Chapter 1: 1877 – 1880, Dora and Reese

Outside of Kilkenny, Ireland, 1880

Dora was humming softly to herself, holding firmly to the broom as she swept last night's dusting of snow from the steps on the porch. Winter refused to leave this year, though it was already nearly June, and the cool breeze had tinged her cheeks to a rosy pink, which only assisted in helping her glow as she swayed, her skirt moving with her as she swayed, with the exception of the material covering her very pregnant belly.

From one of the bushes that ran along the side of the small farmhouse, the song of a bird carried towards Dora and she stopped her movement to listen, a contented smile on her pouting lips.

"Oh!" she exclaimed suddenly, her right hand dropping to her belly, and her eyes following. With a smile, she rubbed her great stomach. "Go ahead. It doesn't hurt. Kick, and kick, and kick – Toss your wee fists against me."

The babe had apparently heard, for she felt the kick within her, and sighed. "Yes. It's when you stop I get frightened."

Dora leaned the broom against the porch railing, listening again to the sweet song of the bird. After a moment she touched her hand to her belly again, and spoke to it gently. "Listen! It's Mr. Robin. Wouldn't you like to wake up in the world every morning and hear that?" She laughed as there was a kick once again.

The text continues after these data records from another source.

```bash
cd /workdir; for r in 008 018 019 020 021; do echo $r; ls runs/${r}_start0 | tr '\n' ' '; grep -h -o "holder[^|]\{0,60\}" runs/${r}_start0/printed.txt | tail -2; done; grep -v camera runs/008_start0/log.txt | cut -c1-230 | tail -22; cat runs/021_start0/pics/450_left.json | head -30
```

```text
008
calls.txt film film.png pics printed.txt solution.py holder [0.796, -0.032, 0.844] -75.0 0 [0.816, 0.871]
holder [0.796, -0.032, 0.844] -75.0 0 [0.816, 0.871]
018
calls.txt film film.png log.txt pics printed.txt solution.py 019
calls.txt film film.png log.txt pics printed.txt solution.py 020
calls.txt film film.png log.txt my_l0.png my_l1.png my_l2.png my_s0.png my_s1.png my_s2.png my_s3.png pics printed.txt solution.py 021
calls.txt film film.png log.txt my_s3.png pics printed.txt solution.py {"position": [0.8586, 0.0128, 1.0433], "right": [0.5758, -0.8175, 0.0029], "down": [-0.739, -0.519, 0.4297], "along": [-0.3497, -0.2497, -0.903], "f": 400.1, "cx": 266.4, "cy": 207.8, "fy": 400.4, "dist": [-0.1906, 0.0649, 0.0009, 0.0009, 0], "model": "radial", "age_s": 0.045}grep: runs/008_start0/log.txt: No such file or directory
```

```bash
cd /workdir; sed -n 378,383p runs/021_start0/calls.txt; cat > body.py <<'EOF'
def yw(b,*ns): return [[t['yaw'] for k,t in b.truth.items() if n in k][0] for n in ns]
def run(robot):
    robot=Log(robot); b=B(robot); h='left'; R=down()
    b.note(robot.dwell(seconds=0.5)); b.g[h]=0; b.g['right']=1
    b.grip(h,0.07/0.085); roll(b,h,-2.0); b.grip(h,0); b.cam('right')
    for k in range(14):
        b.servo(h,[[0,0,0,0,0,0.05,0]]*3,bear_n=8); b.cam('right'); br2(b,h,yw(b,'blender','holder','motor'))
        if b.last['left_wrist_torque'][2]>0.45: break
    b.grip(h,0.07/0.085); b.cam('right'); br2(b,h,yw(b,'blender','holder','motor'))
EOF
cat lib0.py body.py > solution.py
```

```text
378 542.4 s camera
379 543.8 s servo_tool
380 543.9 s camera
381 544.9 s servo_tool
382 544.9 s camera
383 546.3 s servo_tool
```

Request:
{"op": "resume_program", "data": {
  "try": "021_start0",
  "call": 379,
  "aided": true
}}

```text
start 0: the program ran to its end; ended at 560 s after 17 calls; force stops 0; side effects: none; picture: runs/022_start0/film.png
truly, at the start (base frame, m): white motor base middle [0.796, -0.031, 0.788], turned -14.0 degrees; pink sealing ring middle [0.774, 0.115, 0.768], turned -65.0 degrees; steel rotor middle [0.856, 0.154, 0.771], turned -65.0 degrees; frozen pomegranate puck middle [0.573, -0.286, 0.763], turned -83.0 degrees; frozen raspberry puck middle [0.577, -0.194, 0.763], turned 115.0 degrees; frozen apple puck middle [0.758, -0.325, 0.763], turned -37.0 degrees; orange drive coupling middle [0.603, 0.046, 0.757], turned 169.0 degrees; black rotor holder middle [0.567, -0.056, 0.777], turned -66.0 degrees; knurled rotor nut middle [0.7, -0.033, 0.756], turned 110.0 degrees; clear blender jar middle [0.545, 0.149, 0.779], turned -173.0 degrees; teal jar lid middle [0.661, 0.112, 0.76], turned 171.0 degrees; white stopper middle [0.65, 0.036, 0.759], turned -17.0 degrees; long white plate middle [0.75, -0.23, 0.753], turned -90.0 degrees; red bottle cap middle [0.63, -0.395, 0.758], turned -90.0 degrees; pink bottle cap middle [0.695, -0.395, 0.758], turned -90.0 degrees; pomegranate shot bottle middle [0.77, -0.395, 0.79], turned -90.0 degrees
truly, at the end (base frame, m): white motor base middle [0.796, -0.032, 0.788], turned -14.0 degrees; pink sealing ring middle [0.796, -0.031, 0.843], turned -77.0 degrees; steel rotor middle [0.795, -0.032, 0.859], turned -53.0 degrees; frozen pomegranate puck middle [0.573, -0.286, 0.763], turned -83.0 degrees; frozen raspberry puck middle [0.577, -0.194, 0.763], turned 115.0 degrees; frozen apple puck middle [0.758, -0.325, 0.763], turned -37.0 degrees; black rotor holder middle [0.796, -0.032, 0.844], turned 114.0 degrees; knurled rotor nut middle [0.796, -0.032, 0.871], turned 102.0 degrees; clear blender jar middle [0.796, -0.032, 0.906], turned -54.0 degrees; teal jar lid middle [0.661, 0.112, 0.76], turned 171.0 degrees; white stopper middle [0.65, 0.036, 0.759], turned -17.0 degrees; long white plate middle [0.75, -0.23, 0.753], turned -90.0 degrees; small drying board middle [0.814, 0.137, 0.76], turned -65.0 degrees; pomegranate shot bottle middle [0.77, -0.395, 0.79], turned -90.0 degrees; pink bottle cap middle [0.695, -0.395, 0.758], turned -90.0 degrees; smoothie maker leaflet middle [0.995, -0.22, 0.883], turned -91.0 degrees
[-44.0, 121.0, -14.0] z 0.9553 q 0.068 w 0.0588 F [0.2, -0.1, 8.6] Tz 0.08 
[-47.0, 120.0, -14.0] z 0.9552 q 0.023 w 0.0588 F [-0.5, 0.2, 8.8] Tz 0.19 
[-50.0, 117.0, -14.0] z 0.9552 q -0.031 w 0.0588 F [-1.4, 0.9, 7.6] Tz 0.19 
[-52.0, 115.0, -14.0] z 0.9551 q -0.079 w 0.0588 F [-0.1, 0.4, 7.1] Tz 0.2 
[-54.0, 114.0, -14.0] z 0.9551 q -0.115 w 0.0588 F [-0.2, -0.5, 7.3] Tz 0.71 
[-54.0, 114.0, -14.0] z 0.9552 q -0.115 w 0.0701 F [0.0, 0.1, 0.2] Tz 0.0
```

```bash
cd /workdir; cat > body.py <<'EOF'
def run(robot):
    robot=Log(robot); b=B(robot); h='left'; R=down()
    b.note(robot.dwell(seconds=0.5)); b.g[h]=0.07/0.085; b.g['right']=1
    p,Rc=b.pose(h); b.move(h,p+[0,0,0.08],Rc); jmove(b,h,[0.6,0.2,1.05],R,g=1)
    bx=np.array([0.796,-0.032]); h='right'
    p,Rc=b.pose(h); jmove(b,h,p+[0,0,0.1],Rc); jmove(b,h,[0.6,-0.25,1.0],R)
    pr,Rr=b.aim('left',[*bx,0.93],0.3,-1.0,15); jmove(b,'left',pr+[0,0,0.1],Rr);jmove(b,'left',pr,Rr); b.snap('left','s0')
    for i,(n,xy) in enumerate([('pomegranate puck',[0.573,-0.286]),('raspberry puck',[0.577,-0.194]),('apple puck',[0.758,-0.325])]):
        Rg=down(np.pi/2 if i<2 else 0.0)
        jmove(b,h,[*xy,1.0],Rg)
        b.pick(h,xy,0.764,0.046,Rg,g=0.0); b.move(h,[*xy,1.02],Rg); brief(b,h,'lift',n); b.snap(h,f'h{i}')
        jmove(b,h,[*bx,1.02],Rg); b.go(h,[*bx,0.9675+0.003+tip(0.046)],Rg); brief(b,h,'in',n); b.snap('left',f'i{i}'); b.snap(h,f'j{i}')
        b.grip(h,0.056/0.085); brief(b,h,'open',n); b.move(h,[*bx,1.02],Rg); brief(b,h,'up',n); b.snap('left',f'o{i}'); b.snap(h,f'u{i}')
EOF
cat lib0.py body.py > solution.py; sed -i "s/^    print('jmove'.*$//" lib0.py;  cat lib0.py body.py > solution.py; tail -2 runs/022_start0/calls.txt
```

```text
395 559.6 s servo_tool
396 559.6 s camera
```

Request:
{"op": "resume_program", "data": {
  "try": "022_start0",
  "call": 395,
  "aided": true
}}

"What if we was like that, and laid our babies inside eggs? What a great large egg you'd have to be!" she paused for a moment, thoughtful, and giggled. "And what a silly thing I'd look like sitting on that."

"And what a silly thing I am to think such a thing. It's no wonder they all lose patience with me. "Go down and sleep in the kitchen," your father says to me, "I'm black and blue from you thrashing around all night!"" Dora sighed, sitting on the top of the steps, and reaching to pull her thin shawl around her shoulders a little tighter. "All I remember when I woke up is that I was running away from something wild from out in the woods."

She took a moment, inspecting her baby bulge, and taking in the size of it. "But you feel so hearty. Much heartier than the first one, the girl – "Ruth" I called her, because I love that story. My mother told it to me time and again. The part when Rush says to Naomi, "For whither thou goest, I will go; and where thou lodgest, I will lodge: thy people shall be my people, and thy God, my God." And I'll tell you that story, too, I promise. Just be a good baby and live." Dora gave a quiet "Oooh!" as the baby flailed again.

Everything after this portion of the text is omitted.